Olessya writes again and Aunty Nadya adopts someone who isn’t us
It’s so healthy here. They’re taking us on holiday by a river to stay in a camp in the woods for three months. We fish and cook our own food on fires and play all the time. You should come for the next school year. Can you?
We’re sitting on our bed playing cat’s cradle with our shoelaces, looking at Olessya’s postcard for the millionth time.
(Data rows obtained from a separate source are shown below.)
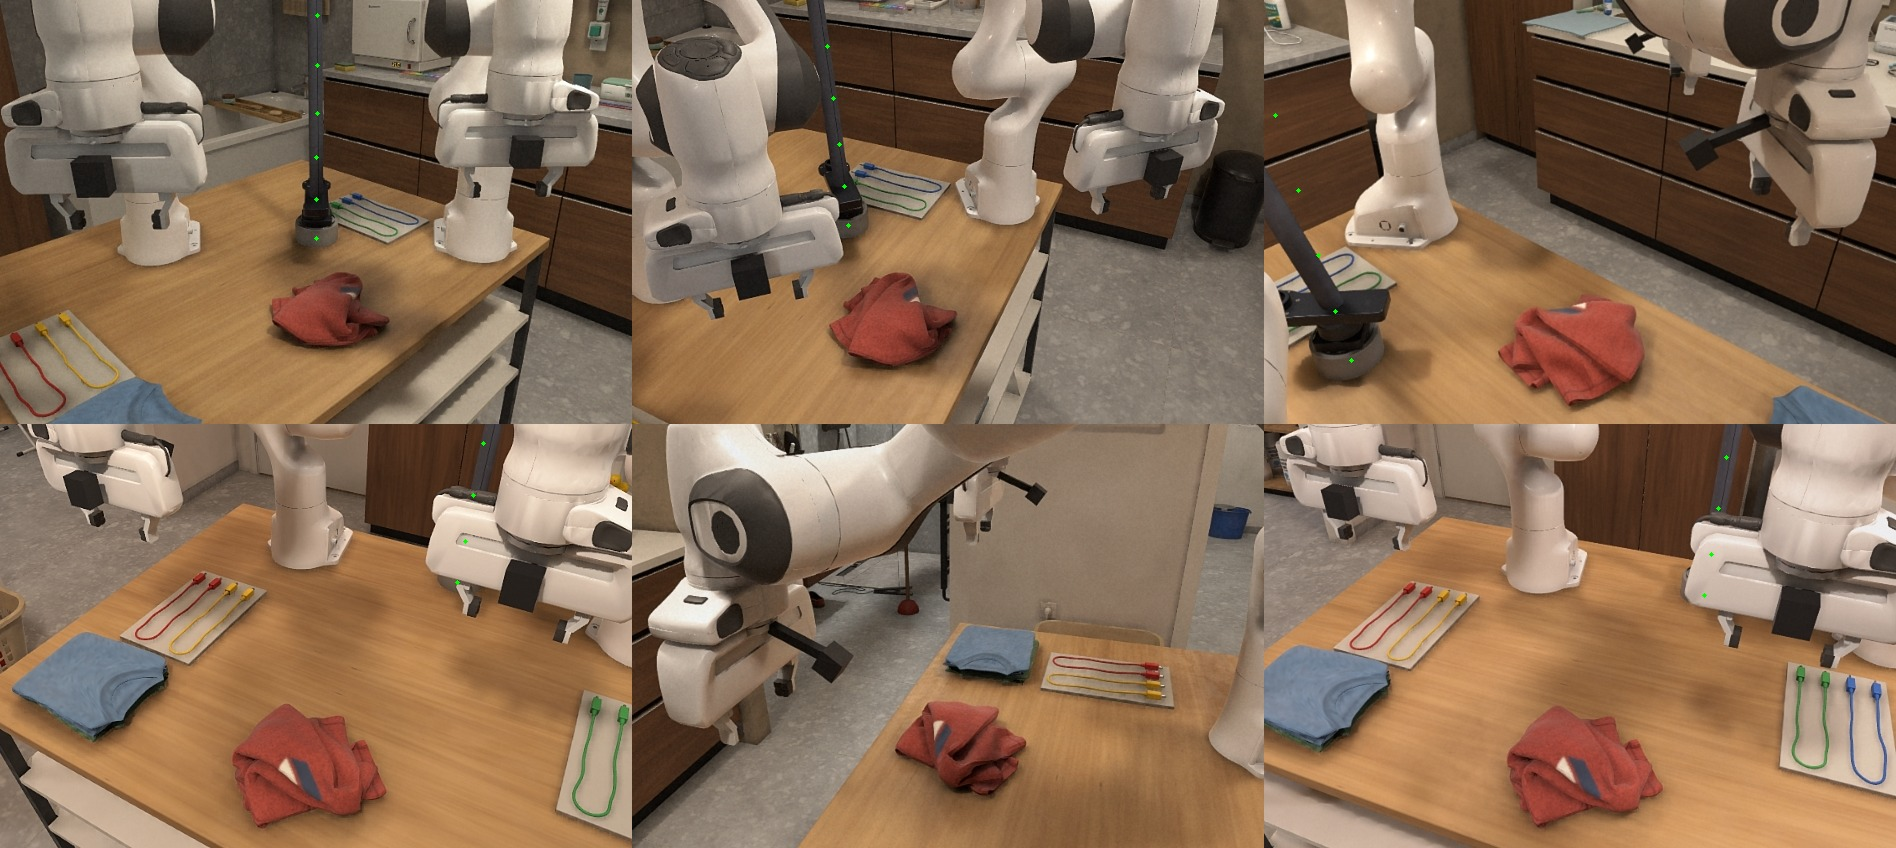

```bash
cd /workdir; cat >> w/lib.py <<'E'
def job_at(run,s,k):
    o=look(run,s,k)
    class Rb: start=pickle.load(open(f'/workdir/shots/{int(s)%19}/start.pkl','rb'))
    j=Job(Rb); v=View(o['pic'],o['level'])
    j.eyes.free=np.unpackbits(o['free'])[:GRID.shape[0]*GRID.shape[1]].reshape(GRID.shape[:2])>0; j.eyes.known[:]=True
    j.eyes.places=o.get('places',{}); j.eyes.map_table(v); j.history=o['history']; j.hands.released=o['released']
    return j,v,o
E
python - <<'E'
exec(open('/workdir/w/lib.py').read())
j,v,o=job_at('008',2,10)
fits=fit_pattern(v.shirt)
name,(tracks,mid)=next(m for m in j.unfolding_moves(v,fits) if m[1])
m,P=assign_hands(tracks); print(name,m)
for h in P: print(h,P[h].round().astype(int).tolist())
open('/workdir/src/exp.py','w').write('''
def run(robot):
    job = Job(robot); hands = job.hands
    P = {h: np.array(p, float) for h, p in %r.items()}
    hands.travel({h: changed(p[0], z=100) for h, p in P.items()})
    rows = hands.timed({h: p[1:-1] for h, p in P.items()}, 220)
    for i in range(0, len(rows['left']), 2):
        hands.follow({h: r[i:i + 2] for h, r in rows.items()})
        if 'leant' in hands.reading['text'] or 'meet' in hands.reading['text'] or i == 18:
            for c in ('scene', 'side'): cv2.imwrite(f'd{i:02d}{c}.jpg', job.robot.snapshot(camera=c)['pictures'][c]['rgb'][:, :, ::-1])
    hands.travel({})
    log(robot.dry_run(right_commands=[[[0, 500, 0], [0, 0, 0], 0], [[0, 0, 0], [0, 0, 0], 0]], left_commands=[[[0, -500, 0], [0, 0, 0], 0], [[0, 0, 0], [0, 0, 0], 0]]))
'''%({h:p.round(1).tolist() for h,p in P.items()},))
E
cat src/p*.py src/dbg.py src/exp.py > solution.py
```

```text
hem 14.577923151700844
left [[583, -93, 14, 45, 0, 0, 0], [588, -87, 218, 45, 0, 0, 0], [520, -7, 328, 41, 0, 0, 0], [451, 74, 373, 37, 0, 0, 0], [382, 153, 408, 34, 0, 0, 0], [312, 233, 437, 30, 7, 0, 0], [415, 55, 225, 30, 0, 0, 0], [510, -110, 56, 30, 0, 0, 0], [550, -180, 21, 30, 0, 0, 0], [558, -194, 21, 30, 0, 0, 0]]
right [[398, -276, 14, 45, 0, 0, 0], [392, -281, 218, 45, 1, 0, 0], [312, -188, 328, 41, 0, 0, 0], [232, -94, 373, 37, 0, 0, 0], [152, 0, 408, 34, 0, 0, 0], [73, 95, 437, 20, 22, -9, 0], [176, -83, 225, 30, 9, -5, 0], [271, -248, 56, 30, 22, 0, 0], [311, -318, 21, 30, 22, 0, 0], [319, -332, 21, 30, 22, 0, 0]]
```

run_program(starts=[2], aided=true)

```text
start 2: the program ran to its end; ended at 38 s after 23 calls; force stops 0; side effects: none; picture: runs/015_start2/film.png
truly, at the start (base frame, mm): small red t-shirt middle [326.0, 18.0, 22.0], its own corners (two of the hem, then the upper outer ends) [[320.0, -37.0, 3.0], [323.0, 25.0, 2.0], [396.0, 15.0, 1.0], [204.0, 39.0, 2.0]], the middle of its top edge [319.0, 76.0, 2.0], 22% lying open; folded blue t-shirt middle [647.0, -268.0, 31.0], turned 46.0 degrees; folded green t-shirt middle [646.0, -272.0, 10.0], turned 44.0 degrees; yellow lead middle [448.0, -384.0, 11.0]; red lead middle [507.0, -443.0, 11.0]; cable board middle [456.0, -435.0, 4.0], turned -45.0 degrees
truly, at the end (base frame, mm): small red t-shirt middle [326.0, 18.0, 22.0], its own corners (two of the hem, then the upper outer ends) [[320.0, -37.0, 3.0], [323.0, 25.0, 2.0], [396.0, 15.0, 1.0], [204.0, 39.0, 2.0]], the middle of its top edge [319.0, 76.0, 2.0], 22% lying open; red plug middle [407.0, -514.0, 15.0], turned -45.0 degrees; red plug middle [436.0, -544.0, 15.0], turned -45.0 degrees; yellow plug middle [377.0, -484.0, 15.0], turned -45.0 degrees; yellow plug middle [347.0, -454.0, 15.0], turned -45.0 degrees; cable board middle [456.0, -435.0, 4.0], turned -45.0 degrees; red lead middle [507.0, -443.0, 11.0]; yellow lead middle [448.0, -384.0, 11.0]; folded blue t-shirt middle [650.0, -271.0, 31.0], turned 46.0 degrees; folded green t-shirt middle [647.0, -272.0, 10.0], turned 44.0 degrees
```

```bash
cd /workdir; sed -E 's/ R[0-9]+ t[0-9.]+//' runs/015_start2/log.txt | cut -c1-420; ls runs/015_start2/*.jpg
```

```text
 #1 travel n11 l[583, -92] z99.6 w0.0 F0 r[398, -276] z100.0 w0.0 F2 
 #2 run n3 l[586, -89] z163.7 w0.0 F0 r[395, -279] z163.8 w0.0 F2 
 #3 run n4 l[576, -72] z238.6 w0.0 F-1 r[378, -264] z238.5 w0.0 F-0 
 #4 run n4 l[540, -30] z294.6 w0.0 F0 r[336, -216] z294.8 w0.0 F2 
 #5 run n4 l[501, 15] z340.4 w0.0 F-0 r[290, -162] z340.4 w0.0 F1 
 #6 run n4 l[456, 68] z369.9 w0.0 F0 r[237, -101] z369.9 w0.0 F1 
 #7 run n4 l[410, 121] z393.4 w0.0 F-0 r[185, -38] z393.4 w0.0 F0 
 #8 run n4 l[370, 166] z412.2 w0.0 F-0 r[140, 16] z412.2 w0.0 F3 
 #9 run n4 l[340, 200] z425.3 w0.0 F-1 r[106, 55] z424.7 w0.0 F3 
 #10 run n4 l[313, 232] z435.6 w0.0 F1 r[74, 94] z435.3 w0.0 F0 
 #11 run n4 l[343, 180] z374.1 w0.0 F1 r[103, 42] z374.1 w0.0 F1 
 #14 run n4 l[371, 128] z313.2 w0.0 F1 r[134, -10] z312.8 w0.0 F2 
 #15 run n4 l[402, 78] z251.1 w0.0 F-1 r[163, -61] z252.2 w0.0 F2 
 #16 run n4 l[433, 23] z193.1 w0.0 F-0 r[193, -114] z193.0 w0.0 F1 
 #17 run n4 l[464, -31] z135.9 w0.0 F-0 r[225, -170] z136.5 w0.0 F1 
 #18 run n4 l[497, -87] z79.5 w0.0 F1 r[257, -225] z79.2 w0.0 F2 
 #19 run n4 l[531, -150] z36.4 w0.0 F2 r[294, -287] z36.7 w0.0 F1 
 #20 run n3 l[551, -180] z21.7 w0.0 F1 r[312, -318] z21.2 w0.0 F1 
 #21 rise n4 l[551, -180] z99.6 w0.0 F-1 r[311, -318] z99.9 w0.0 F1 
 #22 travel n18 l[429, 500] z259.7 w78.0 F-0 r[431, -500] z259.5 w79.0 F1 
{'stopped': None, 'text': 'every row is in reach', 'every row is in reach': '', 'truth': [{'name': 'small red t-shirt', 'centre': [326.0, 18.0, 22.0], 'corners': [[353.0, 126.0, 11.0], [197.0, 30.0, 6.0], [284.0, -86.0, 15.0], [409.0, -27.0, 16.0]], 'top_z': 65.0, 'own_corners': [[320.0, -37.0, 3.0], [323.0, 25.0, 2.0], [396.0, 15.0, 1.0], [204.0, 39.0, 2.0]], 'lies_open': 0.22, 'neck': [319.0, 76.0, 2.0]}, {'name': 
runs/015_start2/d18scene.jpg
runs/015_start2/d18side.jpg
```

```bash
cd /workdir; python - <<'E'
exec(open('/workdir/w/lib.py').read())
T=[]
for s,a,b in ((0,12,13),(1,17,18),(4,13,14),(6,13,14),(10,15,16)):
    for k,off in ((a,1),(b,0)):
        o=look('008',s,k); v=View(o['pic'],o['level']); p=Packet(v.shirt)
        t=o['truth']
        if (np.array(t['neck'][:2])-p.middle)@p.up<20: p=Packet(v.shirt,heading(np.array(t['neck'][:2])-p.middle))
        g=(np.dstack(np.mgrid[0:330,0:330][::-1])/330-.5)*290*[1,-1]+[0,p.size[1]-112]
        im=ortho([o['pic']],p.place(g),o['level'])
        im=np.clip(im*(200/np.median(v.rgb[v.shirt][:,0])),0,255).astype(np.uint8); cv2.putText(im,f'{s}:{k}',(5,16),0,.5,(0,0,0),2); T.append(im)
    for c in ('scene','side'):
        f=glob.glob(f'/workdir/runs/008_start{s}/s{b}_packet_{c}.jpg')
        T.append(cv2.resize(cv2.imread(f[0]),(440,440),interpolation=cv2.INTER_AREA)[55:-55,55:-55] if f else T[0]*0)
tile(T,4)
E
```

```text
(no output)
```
All the kids are hiding under their beds again because Masha told them we had magic powers to split their heads in half, like us, and make them all become our together-twin slaves, with right and left parts of their brains. She has a stick, which she says is a wand, and if she strikes them with it, they’ll divide into two, with a lightning bolt – like we were. So it’s quiet as anything. It’s so odd, to think we we’re actually one person divided into two parts of our brain, but I’ll try not to think of that. I’ll think of the postcard instead.
We’re still sitting looking at it when Aunty Nadya comes in.
‘I have something to tell you, girls,’ she says, looking around at the empty ward with all the little feet sticking out from under the beds. She shakes her head wearily and sits down. ‘It’s about Vasya – you know, Uncle Vasya’s little nephew. I’ve brought him in a few times, to play.’
‘Prick,’ says Masha, but makes it sound like she’s hiccupping and Aunty Nadya doesn’t even notice.